As for what was behind the current pressures, Will said there is “certainly lots of reasons that bringing patients to our facilities. Currently respiratory illnesses are on the rise. We are seeing increases admissions due to COVID(-19) and other respiratory illnesses.”
When Premier Moe was asked about the concerns raised about hospital overcapacity, he pointed to the province’s commitments to address the issue by building additional hospital and urgent care space and also pointed to their commitment to increasing ER capacity from 79 to 120 beds.
“So part of that is finding physical space in the hospitals and adding physical space. The larger part of it is hiring people, and that’s why you’ve seen the government come forward with a four point Health Human Resource plan, one of the most ambitious human resource efforts in Canada, and then most certainly we're committed to doing just that. So we are going to see times when our healthcare capacity most certainly is finding its upper limit; that’s why were increasing these numbers today in the weeks ahead, and ultimately increasing them even more as we build additional facilities — for example, right now, Prince Albert, Weyburn are in early construction stages.”
As for whether the human resources in those health care facilities can keep up, Moe acknowledged it was “the Canadian challenge, and I would say it goes beyond the challenge in our nation of Canada.”

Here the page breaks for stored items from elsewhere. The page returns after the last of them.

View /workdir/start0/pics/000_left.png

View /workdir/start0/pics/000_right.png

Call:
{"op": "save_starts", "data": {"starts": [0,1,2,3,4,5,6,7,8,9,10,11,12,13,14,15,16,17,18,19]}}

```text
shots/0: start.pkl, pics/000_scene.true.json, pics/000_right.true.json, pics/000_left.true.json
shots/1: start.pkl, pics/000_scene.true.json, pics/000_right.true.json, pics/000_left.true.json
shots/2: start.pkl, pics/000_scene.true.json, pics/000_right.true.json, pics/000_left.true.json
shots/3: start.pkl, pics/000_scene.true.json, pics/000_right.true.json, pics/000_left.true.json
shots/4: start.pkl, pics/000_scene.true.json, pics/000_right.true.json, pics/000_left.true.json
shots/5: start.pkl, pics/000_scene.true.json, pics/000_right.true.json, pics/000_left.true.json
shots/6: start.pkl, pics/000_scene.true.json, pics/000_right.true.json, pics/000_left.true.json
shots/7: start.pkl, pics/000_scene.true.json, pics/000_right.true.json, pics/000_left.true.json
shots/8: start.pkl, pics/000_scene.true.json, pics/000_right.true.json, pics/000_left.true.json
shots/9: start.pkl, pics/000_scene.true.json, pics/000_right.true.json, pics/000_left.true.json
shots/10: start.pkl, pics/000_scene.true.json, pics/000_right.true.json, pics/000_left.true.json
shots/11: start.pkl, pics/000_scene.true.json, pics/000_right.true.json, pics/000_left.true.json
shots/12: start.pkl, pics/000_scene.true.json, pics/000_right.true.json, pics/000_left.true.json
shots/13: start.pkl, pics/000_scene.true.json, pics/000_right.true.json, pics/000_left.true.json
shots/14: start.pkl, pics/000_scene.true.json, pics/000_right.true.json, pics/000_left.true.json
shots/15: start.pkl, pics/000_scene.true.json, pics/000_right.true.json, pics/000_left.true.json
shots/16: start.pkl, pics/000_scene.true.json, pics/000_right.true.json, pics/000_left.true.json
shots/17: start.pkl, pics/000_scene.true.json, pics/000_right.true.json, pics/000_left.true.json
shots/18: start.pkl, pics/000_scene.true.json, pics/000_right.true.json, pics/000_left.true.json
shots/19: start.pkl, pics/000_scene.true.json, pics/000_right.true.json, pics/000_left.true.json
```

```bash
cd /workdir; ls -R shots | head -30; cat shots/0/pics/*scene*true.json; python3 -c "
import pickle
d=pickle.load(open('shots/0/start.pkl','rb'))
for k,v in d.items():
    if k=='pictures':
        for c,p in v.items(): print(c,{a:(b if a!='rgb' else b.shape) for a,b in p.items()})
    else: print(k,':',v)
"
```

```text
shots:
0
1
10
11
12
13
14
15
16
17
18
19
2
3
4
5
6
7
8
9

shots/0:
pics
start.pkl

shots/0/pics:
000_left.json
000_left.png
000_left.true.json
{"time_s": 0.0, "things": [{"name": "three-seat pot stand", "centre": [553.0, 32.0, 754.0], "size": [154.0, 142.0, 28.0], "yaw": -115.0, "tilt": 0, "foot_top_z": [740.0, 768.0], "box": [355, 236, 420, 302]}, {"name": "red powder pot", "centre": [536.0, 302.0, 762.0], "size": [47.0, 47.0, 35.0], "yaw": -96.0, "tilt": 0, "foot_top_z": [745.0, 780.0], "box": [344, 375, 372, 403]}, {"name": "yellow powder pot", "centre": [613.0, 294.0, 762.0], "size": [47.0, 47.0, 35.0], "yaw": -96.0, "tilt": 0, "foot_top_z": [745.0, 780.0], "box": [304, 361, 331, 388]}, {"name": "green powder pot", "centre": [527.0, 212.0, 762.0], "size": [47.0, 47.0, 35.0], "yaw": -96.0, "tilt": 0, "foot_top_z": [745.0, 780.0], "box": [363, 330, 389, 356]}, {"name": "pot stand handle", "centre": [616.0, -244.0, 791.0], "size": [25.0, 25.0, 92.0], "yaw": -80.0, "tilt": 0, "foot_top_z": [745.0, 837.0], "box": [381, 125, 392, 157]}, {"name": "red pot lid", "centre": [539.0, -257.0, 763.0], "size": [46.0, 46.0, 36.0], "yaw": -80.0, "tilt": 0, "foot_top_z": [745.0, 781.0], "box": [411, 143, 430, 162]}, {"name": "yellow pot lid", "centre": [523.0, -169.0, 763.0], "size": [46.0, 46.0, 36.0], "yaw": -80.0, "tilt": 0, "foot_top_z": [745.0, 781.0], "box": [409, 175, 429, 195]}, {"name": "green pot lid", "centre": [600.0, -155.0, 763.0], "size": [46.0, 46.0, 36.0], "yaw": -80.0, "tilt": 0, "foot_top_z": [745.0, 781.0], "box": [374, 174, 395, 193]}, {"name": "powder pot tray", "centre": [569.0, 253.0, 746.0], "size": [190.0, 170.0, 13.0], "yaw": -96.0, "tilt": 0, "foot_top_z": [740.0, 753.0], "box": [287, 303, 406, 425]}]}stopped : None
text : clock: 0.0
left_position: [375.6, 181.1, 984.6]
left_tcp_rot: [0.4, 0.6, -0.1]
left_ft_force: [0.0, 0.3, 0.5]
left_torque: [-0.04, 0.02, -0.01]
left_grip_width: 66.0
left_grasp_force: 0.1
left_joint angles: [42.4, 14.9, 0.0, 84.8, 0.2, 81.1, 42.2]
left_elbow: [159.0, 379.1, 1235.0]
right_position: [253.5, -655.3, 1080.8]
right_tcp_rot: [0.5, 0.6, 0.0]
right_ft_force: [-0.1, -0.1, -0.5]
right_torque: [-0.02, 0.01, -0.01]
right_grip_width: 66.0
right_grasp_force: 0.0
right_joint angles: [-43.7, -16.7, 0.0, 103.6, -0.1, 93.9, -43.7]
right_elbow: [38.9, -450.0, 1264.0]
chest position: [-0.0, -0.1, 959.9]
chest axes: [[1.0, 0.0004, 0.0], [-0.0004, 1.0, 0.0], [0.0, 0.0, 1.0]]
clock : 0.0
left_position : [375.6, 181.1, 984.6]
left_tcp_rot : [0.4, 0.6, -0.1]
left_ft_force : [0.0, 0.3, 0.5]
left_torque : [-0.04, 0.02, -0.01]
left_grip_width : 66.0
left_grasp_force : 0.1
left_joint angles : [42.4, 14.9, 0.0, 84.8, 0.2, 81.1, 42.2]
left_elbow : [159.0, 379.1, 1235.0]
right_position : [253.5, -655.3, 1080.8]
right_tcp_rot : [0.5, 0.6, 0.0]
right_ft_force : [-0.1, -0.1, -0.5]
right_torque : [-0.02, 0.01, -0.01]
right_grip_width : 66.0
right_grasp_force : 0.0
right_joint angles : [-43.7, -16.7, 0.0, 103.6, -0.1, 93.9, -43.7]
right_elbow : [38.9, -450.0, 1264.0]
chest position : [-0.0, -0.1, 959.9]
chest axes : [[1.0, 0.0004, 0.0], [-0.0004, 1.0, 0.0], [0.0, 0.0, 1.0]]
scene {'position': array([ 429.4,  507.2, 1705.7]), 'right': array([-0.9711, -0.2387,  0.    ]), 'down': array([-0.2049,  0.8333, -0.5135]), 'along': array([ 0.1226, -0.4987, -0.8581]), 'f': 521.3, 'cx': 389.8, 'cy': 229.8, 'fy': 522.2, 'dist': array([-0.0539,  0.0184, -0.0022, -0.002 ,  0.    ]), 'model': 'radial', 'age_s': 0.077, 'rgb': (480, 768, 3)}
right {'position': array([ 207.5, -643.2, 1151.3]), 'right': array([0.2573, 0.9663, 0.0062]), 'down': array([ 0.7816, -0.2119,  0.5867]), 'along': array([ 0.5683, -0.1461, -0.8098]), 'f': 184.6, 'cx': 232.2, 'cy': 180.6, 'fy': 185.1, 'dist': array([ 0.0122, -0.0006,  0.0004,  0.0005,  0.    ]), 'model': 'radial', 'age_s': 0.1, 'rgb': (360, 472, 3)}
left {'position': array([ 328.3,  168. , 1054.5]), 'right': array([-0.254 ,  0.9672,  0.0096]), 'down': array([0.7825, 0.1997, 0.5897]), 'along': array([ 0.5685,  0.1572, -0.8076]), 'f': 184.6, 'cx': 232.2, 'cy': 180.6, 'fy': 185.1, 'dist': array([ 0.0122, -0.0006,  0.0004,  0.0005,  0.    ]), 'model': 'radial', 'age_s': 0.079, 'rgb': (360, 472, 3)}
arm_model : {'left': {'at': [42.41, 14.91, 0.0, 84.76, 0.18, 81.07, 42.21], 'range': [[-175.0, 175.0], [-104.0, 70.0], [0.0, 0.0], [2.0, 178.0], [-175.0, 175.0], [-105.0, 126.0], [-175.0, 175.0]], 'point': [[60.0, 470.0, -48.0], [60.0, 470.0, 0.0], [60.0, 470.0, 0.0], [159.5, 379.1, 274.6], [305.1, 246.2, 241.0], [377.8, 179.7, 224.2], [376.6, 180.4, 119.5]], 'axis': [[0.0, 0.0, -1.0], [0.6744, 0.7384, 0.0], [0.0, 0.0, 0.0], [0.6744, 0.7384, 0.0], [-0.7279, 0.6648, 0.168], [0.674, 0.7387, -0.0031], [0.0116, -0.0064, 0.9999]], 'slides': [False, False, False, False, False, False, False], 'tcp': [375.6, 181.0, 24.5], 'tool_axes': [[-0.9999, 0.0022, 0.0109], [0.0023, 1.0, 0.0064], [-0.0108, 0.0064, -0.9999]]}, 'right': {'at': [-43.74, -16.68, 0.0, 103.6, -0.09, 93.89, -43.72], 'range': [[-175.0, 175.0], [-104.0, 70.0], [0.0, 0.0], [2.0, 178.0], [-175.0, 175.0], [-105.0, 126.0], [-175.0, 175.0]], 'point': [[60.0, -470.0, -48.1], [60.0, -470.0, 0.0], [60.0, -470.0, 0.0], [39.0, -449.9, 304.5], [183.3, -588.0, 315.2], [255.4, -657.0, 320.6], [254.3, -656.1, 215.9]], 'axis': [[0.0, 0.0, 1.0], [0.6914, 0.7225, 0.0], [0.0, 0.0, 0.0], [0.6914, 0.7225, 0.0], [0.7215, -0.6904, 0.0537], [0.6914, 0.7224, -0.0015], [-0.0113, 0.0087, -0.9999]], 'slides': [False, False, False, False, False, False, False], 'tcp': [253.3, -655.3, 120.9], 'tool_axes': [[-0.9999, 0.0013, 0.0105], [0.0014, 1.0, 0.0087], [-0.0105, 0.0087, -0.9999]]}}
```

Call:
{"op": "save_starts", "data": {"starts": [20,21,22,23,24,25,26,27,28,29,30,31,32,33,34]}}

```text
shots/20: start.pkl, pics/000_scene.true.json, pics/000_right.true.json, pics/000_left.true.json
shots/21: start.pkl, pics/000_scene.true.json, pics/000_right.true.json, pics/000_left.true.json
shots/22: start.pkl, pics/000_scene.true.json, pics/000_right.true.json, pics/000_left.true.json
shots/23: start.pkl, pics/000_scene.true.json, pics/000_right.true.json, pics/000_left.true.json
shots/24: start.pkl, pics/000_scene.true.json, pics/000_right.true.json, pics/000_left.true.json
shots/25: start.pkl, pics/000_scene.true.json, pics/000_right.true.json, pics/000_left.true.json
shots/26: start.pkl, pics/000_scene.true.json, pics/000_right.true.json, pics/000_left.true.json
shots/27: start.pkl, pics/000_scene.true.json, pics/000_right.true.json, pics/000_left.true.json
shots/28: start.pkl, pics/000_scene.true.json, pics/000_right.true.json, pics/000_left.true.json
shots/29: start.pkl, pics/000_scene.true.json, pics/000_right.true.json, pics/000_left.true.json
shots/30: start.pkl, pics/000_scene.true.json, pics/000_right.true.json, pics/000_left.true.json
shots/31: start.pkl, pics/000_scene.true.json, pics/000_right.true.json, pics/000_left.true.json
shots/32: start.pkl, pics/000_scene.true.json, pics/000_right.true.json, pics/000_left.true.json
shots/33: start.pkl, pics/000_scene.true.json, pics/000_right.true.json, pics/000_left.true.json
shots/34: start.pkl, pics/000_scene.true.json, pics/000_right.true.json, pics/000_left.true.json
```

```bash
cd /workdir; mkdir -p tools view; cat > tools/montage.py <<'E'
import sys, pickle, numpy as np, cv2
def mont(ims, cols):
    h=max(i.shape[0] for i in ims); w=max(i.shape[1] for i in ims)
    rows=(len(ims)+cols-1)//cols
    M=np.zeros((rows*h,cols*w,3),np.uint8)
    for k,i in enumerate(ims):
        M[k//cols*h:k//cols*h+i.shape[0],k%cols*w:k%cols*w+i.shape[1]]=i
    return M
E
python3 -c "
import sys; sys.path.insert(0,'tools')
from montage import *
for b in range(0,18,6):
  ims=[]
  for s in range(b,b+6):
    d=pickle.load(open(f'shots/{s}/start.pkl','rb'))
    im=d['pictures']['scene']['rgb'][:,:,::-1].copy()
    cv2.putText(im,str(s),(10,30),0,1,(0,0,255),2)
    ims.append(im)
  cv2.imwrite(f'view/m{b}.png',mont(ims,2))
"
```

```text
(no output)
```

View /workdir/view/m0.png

He said it was an issue talked about repeatedly at premier’s meetings, and will be the topic at a future meeting which will focus on provincial health human resource plans across Canada
As for Saskatchewan, “we have an ambitious Health and Human Resource plan, one that we discussed many times publicly, and we’re going to continue implementing it to attract people, to train people, ultimately to retain and incentivize them to be in areas where we need them to be offering services to the general public of thr province.”

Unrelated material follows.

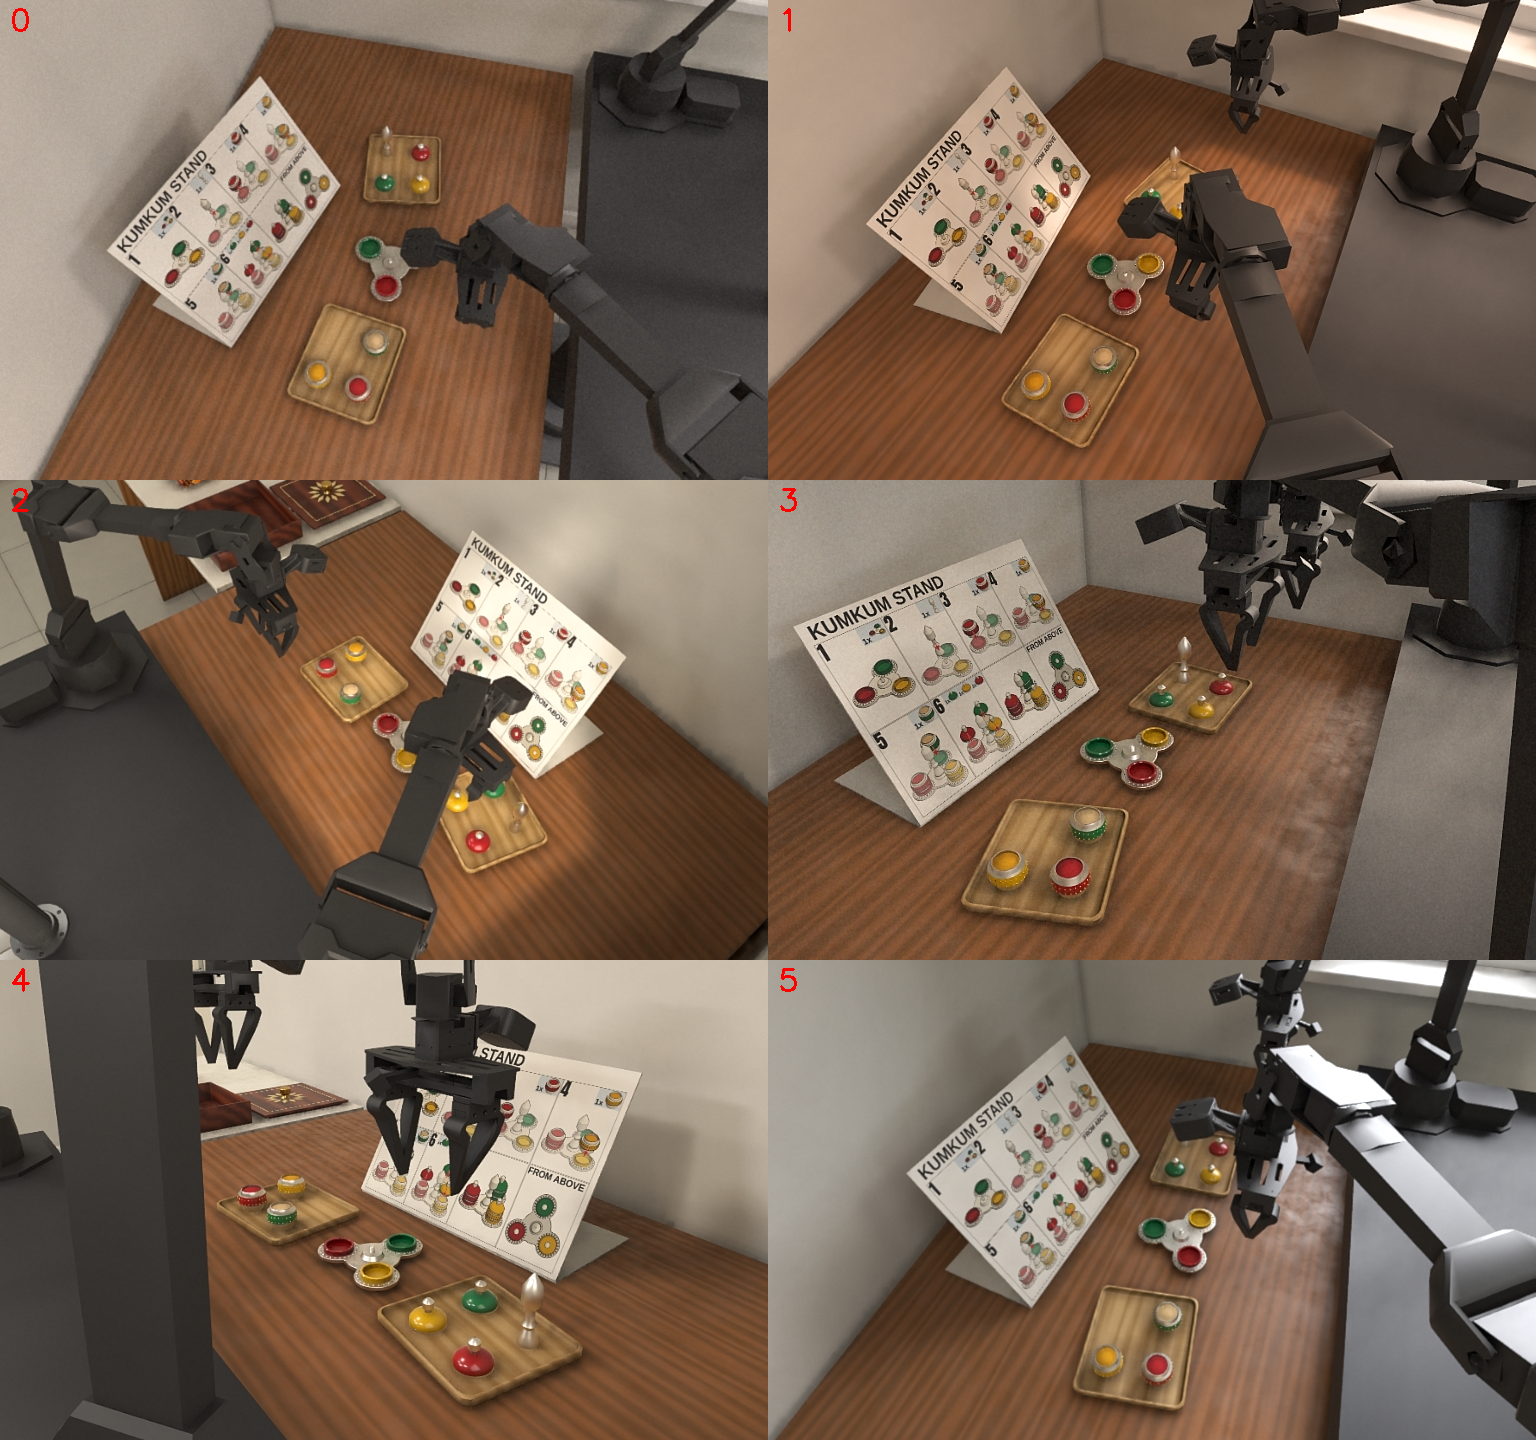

SHA CEO Will said he was “very excited about the support we received through the Health and Human Resources Action Plan."
"We’ve been working very hard to hire all the graduates that we train here in Saskatchewan, and we basically told all of those graduates for hard-recruit areas ‘you’re hired, we have a job for you.’ We’ve seen significant improvements in recruitment of staff into hard to recruit areas throughout the province. This is certainly helping us ensure we’re able to provide the services patients need each and every day.”